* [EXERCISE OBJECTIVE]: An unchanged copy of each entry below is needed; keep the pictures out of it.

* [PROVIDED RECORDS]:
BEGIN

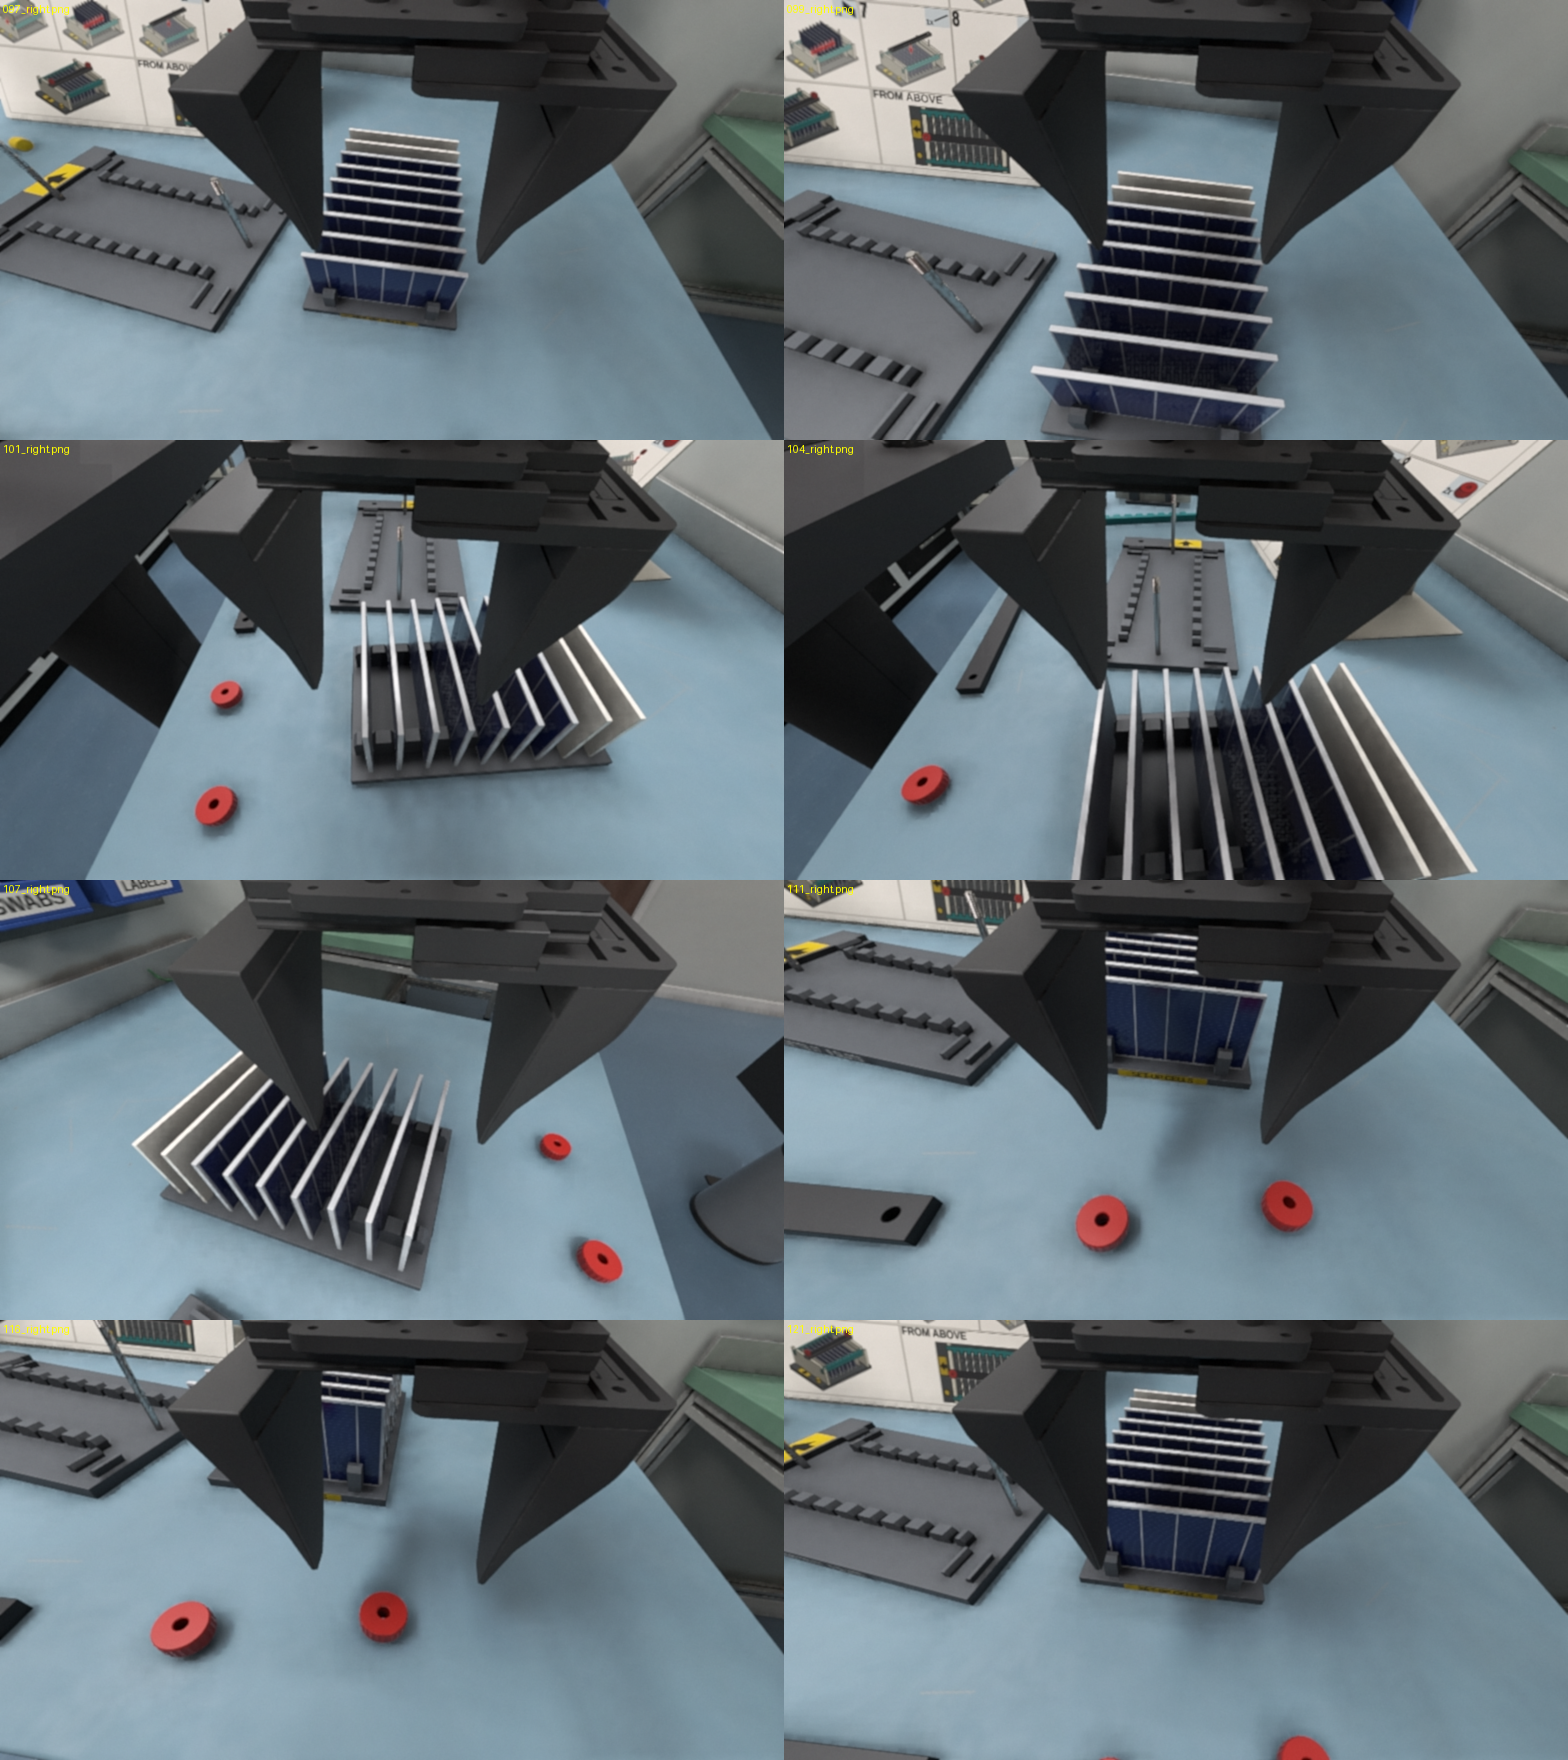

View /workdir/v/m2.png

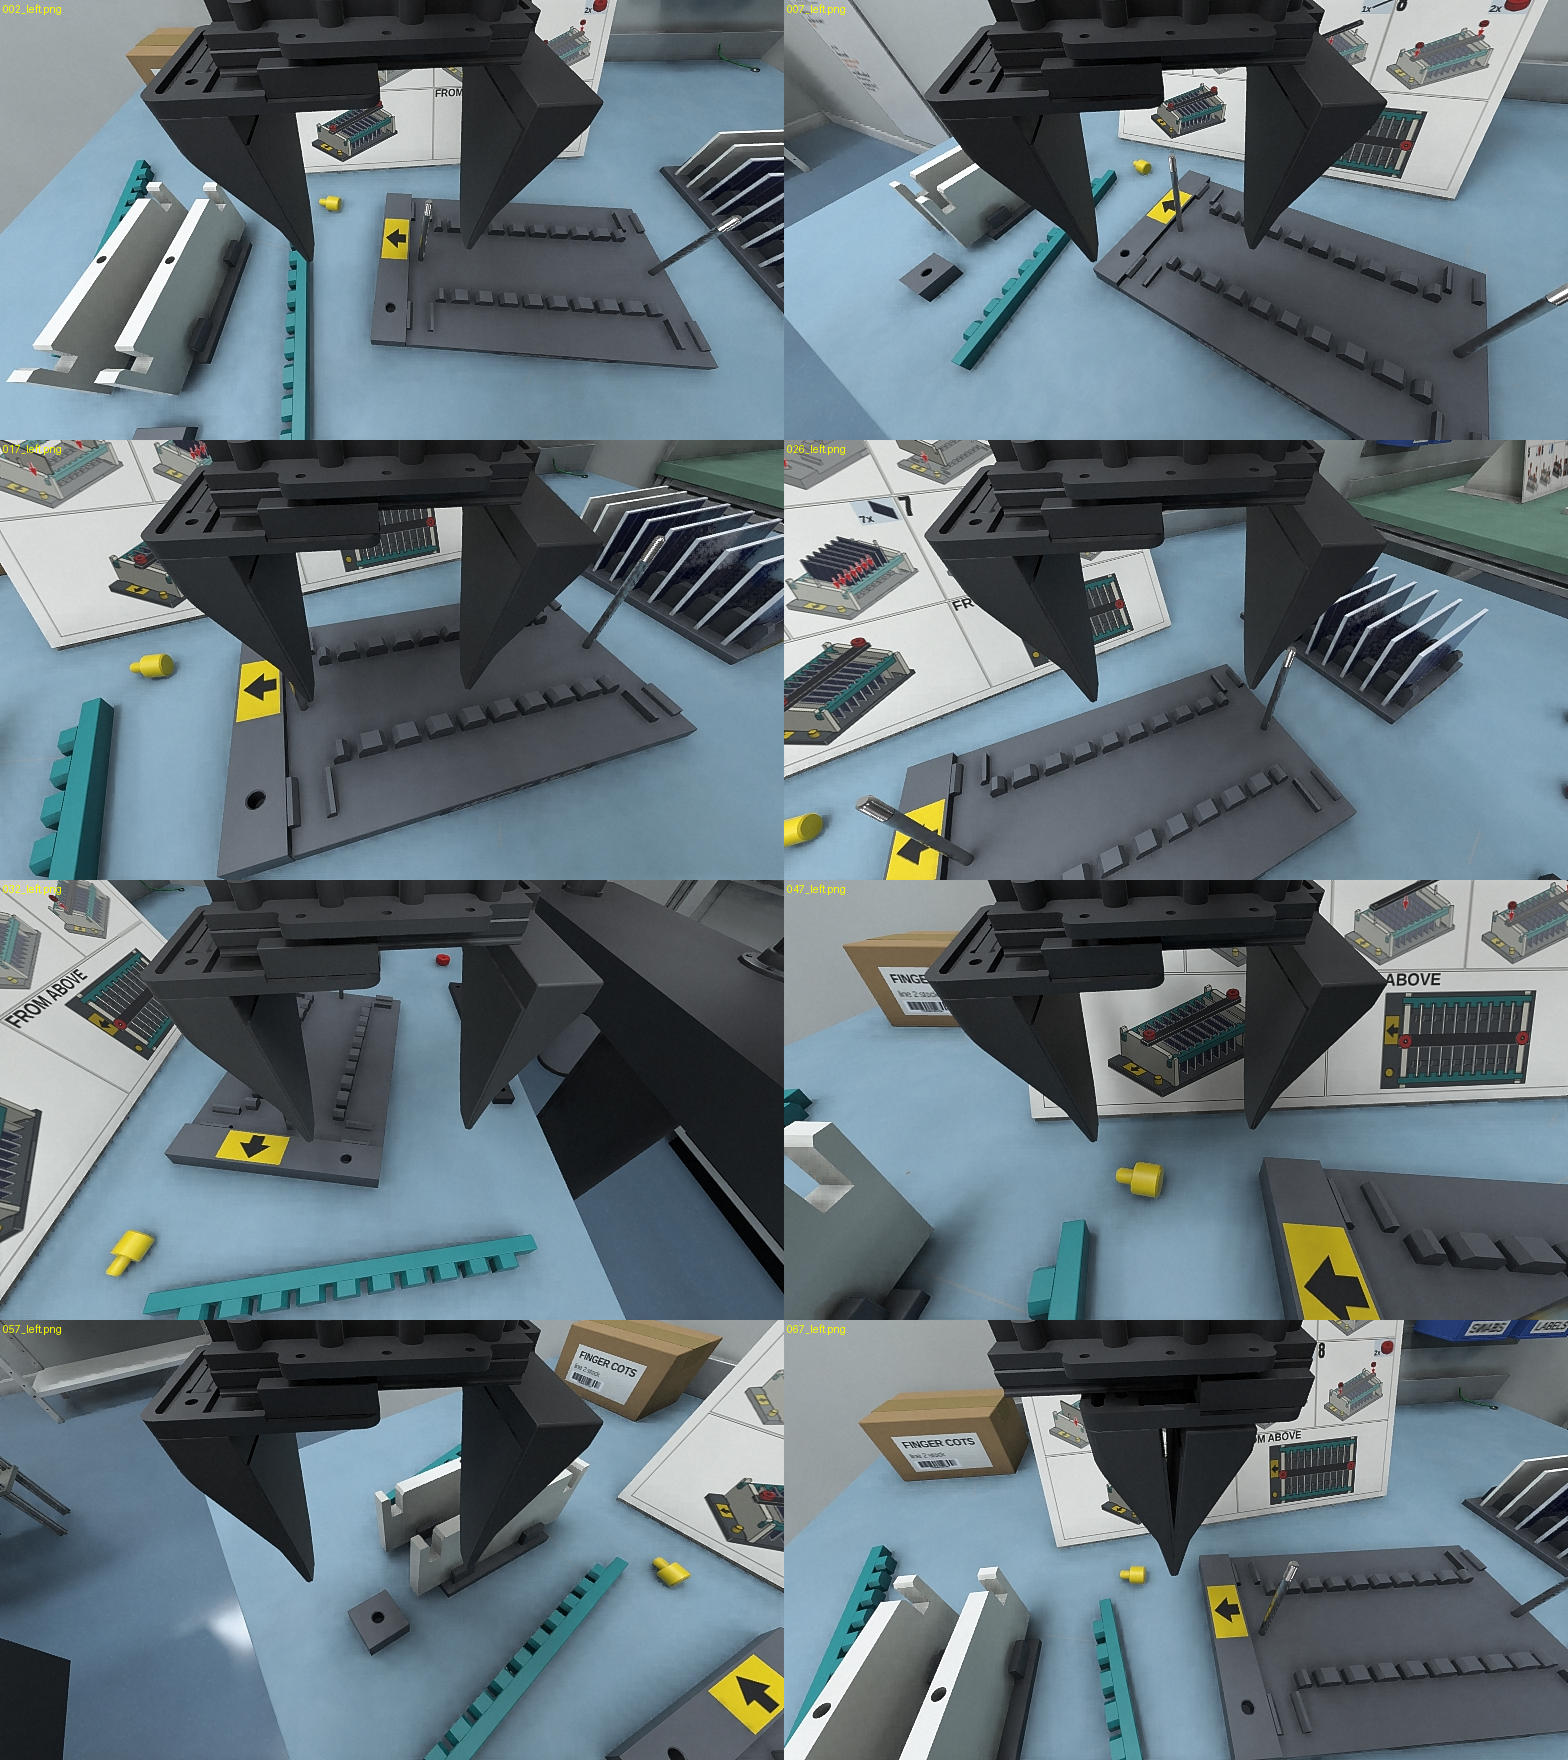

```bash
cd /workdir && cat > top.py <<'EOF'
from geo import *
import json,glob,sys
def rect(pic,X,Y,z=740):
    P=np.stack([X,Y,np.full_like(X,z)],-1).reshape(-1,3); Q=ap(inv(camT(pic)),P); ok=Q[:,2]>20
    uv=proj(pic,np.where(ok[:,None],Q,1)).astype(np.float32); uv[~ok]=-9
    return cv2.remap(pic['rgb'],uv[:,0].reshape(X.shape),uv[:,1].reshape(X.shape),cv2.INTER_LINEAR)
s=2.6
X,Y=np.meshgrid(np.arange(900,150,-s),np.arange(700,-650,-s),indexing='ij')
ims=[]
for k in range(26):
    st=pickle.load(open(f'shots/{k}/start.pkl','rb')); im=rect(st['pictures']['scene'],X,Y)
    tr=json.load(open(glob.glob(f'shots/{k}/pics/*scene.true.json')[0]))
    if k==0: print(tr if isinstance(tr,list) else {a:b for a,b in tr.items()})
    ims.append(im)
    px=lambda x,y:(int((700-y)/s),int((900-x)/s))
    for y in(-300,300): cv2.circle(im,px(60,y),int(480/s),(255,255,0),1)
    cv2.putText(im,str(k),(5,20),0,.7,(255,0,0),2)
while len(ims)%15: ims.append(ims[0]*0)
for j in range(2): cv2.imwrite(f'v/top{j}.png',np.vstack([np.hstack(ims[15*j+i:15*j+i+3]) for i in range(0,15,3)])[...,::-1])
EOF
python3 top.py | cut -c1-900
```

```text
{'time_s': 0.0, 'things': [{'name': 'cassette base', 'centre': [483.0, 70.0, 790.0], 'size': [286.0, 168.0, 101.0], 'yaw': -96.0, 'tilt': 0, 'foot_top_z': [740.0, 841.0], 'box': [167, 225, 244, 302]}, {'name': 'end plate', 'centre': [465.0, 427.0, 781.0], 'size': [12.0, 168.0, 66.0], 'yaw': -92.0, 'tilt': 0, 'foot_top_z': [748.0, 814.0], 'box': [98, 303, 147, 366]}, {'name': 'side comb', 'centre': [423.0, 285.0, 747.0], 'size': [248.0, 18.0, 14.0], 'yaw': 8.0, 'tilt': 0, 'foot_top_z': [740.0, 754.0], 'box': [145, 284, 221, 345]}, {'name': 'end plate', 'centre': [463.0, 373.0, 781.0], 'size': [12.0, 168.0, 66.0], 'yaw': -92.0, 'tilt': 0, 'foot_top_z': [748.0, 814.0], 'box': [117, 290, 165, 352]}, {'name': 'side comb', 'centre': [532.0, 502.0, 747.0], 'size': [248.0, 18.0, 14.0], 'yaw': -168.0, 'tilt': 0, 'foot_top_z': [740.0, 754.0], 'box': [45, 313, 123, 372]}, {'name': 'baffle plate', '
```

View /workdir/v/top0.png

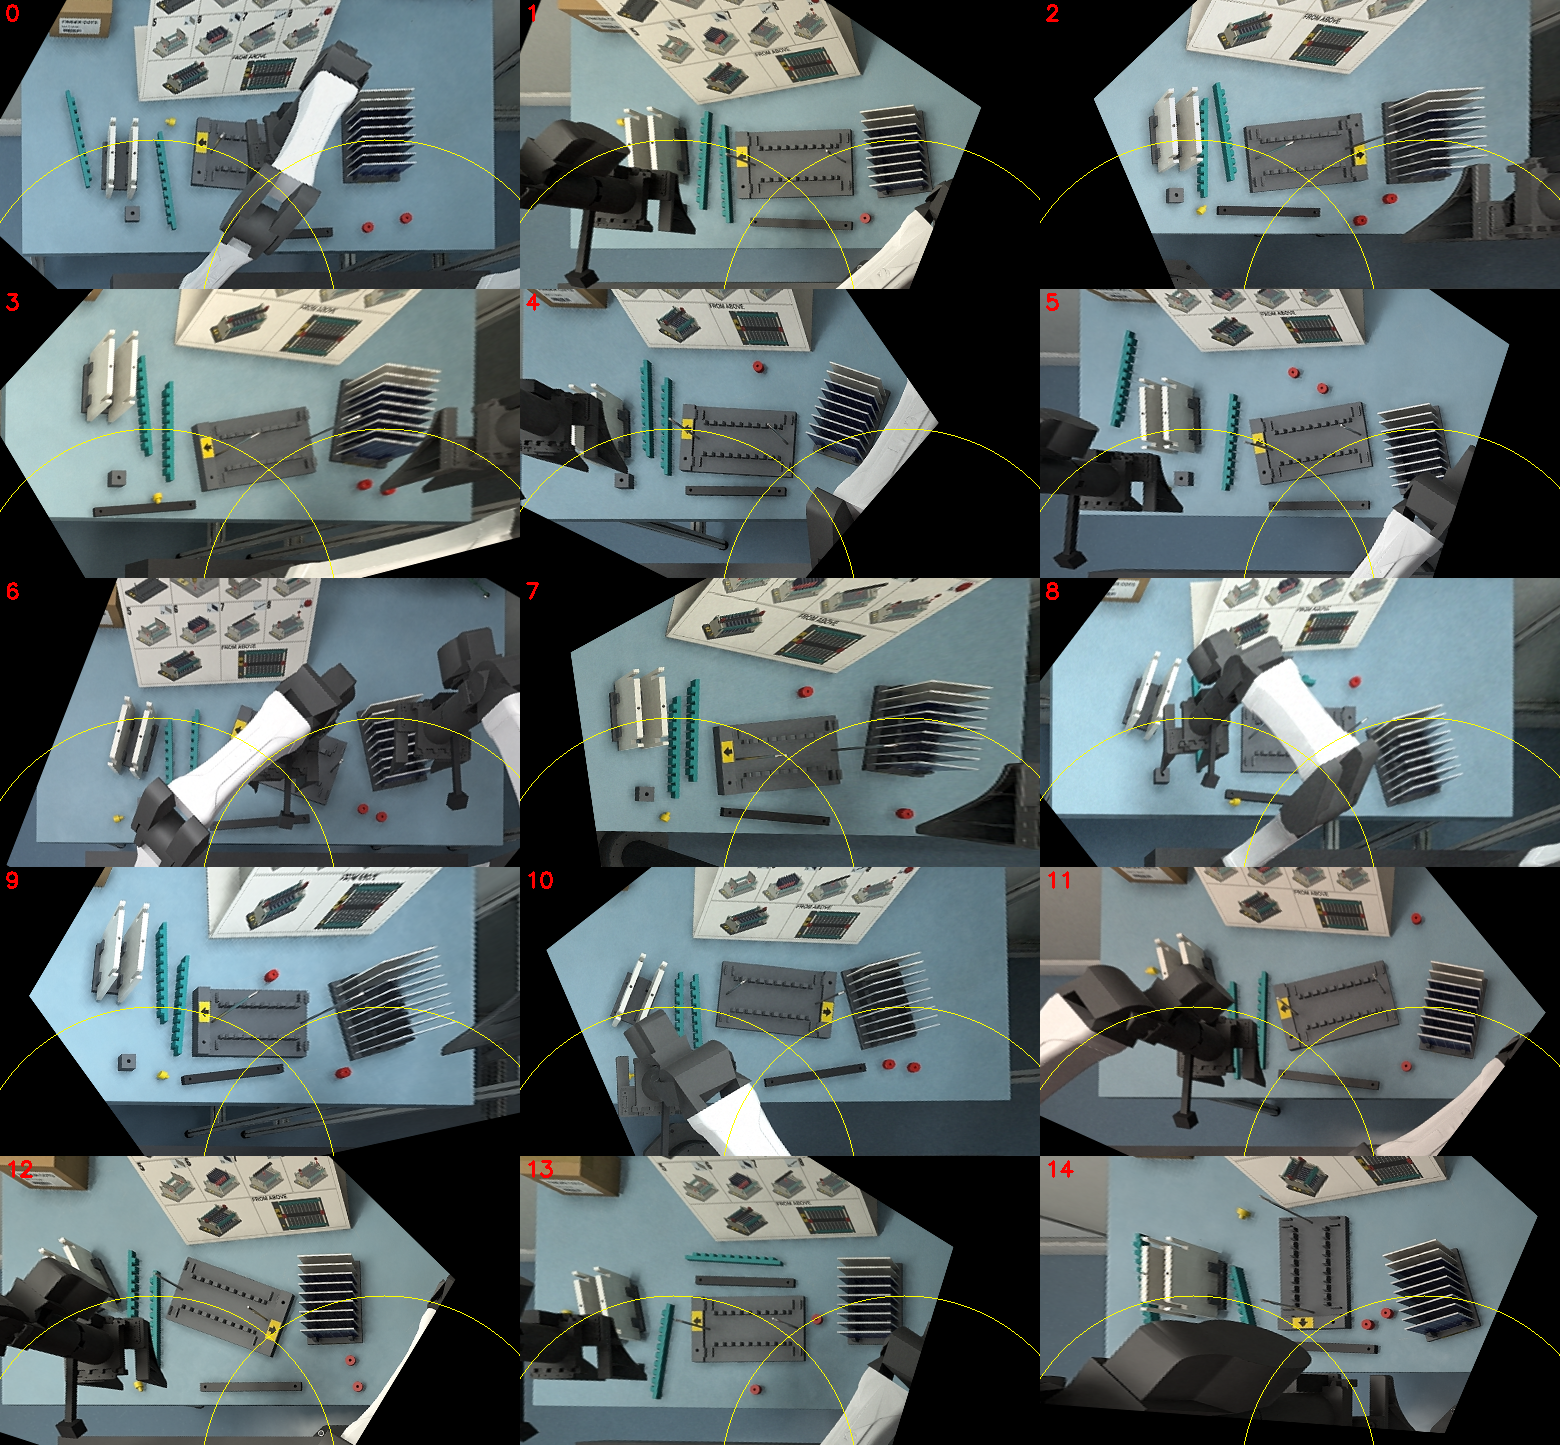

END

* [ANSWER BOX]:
View /workdir/v/m2.png


```bash
cd /workdir && cat > top.py <<'EOF'
from geo import *
import json,glob,sys
def rect(pic,X,Y,z=740):
    P=np.stack([X,Y,np.full_like(X,z)],-1).reshape(-1,3); Q=ap(inv(camT(pic)),P); ok=Q[:,2]>20
    uv=proj(pic,np.where(ok[:,None],Q,1)).astype(np.float32); uv[~ok]=-9
    return cv2.remap(pic['rgb'],uv[:,0].reshape(X.shape),uv[:,1].reshape(X.shape),cv2.INTER_LINEAR)
s=2.6
X,Y=np.meshgrid(np.arange(900,150,-s),np.arange(700,-650,-s),indexing='ij')
ims=[]
for k in range(26):
    st=pickle.load(open(f'shots/{k}/start.pkl','rb')); im=rect(st['pictures']['scene'],X,Y)
    tr=json.load(open(glob.glob(f'shots/{k}/pics/*scene.true.json')[0]))
    if k==0: print(tr if isinstance(tr,list) else {a:b for a,b in tr.items()})
    ims.append(im)
    px=lambda x,y:(int((700-y)/s),int((900-x)/s))
    for y in(-300,300): cv2.circle(im,px(60,y),int(480/s),(255,255,0),1)
    cv2.putText(im,str(k),(5,20),0,.7,(255,0,0),2)
while len(ims)%15: ims.append(ims[0]*0)
for j in range(2): cv2.imwrite(f'v/top{j}.png',np.vstack([np.hstack(ims[15*j+i:15*j+i+3]) for i in range(0,15,3)])[...,::-1])
EOF
python3 top.py | cut -c1-900
```

```text
{'time_s': 0.0, 'things': [{'name': 'cassette base', 'centre': [483.0, 70.0, 790.0], 'size': [286.0, 168.0, 101.0], 'yaw': -96.0, 'tilt': 0, 'foot_top_z': [740.0, 841.0], 'box': [167, 225, 244, 302]}, {'name': 'end plate', 'centre': [465.0, 427.0, 781.0], 'size': [12.0, 168.0, 66.0], 'yaw': -92.0, 'tilt': 0, 'foot_top_z': [748.0, 814.0], 'box': [98, 303, 147, 366]}, {'name': 'side comb', 'centre': [423.0, 285.0, 747.0], 'size': [248.0, 18.0, 14.0], 'yaw': 8.0, 'tilt': 0, 'foot_top_z': [740.0, 754.0], 'box': [145, 284, 221, 345]}, {'name': 'end plate', 'centre': [463.0, 373.0, 781.0], 'size': [12.0, 168.0, 66.0], 'yaw': -92.0, 'tilt': 0, 'foot_top_z': [748.0, 814.0], 'box': [117, 290, 165, 352]}, {'name': 'side comb', 'centre': [532.0, 502.0, 747.0], 'size': [248.0, 18.0, 14.0], 'yaw': -168.0, 'tilt': 0, 'foot_top_z': [740.0, 754.0], 'box': [45, 313, 123, 372]}, {'name': 'baffle plate', '
```

View /workdir/v/top0.png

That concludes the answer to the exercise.